Mobile-only or desktop-only changes

/* Mobile only */
@media (max-width: 768px) {
  .sidebar { display: none; }
}

/* Desktop only */
@media (min-width: 769px) {
  .site-title { font-size: 3rem; }
}

How to write CSS that doesn’t break things

1. Be specific in selectors

Don’t use generic selectors that affect too many things.

Bad: div { padding: 20px; } — affects every div on the site.

Good: .entry-content { padding: 20px; } — only the post content area.

2. Test on multiple devices

After adding CSS, check:

  • Desktop.
  • Tablet width (using browser responsive mode).
  • Phone width.
  • Real phone if possible.

CSS that looks fine on desktop can break on mobile.

3. Test multiple page types

CSS affecting blog posts also affects archive pages, sometimes the homepage, sometimes single pages. Check each.

4. Don’t !important your way out of problems

If you need !important, you probably have a specificity issue. Fix the specificity instead.

5. Comment your CSS

For non-obvious changes, leave a comment:

/* Increase mobile body font for readability */
@media (max-width: 768px) {
  body { font-size: 17px; }
}

Future you will thank you.

The “I added CSS and now my site is broken” recovery

If Customizer Additional CSS is the culprit: open Customizer, delete the offending CSS, save.

If child theme style.css: revert your changes via SFTP.

If you’re not sure which CSS broke things: comment out your most recent additions one section at a time until the issue resolves.

Performance considerations

Custom CSS rarely affects performance meaningfully.

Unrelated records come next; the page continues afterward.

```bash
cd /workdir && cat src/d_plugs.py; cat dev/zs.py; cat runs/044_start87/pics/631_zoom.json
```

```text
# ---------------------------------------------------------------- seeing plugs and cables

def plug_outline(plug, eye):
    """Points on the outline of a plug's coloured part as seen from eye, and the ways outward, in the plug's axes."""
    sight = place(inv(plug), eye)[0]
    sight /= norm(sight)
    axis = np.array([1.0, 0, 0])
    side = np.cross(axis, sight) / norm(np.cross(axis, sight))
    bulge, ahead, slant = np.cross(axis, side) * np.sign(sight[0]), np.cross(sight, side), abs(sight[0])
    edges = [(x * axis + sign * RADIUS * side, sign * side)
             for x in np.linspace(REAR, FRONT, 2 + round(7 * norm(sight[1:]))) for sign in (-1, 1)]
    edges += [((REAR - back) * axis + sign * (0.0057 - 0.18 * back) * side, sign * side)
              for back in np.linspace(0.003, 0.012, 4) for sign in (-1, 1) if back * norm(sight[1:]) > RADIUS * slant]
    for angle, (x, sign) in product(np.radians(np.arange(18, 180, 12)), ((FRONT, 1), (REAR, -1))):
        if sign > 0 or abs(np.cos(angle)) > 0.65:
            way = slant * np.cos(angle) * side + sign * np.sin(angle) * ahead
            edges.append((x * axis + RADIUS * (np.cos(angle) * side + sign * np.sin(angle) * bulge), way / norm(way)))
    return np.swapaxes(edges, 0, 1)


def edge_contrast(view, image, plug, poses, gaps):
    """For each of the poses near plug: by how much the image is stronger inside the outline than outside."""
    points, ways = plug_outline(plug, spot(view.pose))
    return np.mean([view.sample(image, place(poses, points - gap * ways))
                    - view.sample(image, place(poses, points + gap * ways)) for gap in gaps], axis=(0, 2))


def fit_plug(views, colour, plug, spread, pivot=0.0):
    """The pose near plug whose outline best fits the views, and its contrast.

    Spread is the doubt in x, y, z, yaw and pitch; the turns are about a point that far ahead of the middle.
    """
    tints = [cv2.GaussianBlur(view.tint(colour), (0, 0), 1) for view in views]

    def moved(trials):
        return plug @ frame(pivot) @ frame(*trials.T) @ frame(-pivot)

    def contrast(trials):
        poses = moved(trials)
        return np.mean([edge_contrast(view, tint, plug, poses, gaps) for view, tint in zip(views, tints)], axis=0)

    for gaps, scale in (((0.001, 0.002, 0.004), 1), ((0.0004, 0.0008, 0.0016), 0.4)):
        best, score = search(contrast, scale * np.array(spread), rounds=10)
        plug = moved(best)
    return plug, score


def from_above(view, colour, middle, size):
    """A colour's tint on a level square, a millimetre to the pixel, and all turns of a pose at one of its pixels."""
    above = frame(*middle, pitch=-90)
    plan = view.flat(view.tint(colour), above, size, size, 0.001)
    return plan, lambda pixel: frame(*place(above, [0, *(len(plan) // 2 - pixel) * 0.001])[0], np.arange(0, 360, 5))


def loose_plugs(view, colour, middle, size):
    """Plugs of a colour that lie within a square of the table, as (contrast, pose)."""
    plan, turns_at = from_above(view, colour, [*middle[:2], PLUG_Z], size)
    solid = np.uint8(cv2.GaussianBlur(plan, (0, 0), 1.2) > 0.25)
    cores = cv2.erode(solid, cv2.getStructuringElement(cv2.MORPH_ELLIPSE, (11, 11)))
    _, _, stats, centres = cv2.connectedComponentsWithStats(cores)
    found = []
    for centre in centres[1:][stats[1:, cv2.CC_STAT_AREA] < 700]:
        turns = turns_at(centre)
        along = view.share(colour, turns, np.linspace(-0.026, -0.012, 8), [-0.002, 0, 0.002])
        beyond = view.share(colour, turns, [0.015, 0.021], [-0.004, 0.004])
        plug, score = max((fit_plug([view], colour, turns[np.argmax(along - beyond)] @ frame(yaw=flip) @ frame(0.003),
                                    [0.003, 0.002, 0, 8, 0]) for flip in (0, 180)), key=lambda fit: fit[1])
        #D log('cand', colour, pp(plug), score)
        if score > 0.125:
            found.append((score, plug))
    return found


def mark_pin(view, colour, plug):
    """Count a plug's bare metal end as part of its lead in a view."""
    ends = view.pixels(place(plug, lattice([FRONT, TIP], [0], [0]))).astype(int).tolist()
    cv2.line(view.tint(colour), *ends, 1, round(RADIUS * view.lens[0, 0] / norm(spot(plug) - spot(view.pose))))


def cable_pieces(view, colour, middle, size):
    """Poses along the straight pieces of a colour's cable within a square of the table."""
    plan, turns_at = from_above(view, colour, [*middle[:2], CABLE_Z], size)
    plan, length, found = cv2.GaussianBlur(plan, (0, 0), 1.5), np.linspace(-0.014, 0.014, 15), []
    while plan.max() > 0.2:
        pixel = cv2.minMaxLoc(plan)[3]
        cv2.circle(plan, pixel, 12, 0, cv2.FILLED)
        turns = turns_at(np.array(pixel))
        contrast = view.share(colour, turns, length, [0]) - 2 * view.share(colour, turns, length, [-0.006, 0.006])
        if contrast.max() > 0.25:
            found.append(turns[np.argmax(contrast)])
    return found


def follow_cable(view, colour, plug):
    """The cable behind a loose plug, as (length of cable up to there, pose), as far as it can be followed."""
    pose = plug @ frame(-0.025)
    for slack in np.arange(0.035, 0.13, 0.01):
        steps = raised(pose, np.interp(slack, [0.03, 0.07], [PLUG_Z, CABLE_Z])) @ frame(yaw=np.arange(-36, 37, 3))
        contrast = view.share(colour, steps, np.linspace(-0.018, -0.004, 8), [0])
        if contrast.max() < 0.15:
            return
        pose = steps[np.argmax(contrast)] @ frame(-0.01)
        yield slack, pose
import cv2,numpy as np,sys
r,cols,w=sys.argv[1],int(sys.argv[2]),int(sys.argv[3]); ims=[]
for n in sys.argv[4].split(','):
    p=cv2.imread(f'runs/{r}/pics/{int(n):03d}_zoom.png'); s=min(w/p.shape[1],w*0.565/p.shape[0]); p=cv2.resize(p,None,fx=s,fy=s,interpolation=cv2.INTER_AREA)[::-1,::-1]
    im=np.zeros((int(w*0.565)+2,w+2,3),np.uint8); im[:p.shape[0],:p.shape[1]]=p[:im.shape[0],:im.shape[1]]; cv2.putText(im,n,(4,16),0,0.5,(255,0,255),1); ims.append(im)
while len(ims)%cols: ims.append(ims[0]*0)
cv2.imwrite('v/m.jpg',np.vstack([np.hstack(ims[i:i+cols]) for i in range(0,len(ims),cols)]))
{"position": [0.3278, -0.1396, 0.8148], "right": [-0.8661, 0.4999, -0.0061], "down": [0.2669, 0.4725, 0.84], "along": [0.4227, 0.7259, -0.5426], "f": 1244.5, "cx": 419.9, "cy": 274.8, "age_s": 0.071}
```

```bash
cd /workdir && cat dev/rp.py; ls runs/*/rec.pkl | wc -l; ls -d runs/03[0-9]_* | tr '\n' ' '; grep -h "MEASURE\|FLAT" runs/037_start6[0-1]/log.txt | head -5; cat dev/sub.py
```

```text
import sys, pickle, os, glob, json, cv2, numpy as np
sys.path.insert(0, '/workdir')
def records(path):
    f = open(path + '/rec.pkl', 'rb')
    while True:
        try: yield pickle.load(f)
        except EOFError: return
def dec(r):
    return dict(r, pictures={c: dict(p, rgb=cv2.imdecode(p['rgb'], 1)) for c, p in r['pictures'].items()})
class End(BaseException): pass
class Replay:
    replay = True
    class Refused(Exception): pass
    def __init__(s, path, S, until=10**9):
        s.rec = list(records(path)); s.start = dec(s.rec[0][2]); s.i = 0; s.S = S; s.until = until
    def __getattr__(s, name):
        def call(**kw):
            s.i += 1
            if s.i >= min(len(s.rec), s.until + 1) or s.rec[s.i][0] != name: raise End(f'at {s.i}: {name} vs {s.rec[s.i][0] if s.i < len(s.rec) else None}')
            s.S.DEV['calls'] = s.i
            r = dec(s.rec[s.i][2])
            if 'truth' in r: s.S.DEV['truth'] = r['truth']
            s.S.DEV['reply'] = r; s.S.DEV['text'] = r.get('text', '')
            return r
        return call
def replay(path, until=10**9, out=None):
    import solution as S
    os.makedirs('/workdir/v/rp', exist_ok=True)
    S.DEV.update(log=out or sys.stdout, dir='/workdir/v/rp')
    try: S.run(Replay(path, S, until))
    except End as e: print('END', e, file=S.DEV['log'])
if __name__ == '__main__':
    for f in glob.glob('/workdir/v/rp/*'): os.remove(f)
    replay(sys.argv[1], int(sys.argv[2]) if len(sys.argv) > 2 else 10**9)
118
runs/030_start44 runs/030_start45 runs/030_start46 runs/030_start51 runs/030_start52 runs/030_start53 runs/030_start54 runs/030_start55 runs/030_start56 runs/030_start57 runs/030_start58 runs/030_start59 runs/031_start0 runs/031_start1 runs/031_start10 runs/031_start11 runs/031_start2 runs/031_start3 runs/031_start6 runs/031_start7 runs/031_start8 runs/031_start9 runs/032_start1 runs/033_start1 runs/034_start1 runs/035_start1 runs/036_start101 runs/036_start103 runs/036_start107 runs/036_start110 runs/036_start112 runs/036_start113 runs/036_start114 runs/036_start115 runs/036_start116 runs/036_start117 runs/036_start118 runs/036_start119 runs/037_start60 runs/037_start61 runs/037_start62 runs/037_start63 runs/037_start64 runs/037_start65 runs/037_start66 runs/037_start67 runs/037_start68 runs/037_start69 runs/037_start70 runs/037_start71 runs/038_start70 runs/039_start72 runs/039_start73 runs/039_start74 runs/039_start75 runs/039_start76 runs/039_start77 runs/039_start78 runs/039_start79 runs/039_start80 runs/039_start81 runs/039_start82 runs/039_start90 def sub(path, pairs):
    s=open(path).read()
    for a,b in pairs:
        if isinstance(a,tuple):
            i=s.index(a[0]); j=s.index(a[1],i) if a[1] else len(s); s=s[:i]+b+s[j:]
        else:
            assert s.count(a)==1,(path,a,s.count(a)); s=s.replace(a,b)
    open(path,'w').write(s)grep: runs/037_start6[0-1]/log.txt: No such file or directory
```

A few hundred lines of CSS in Customizer loads fine.

If you have thousands of lines, consider:

  • Moving to a child theme’s style.css (slightly more efficient).
  • Auditing to remove unused rules.
  • Combining with the theme’s other CSS via a caching plugin.

Don’t optimize prematurely.

The honest summary

Customizer → Additional CSS is the right place for most blogger CSS. Be specific in selectors. Use browser DevTools to find the right classes to target. Test mobile and multiple page types after changes. Avoid !important when possible. Comment non-obvious code. If something breaks, comment out recent CSS until it works. Most CSS customizations are 5–10 lines; learn the basics once and you can tweak forever.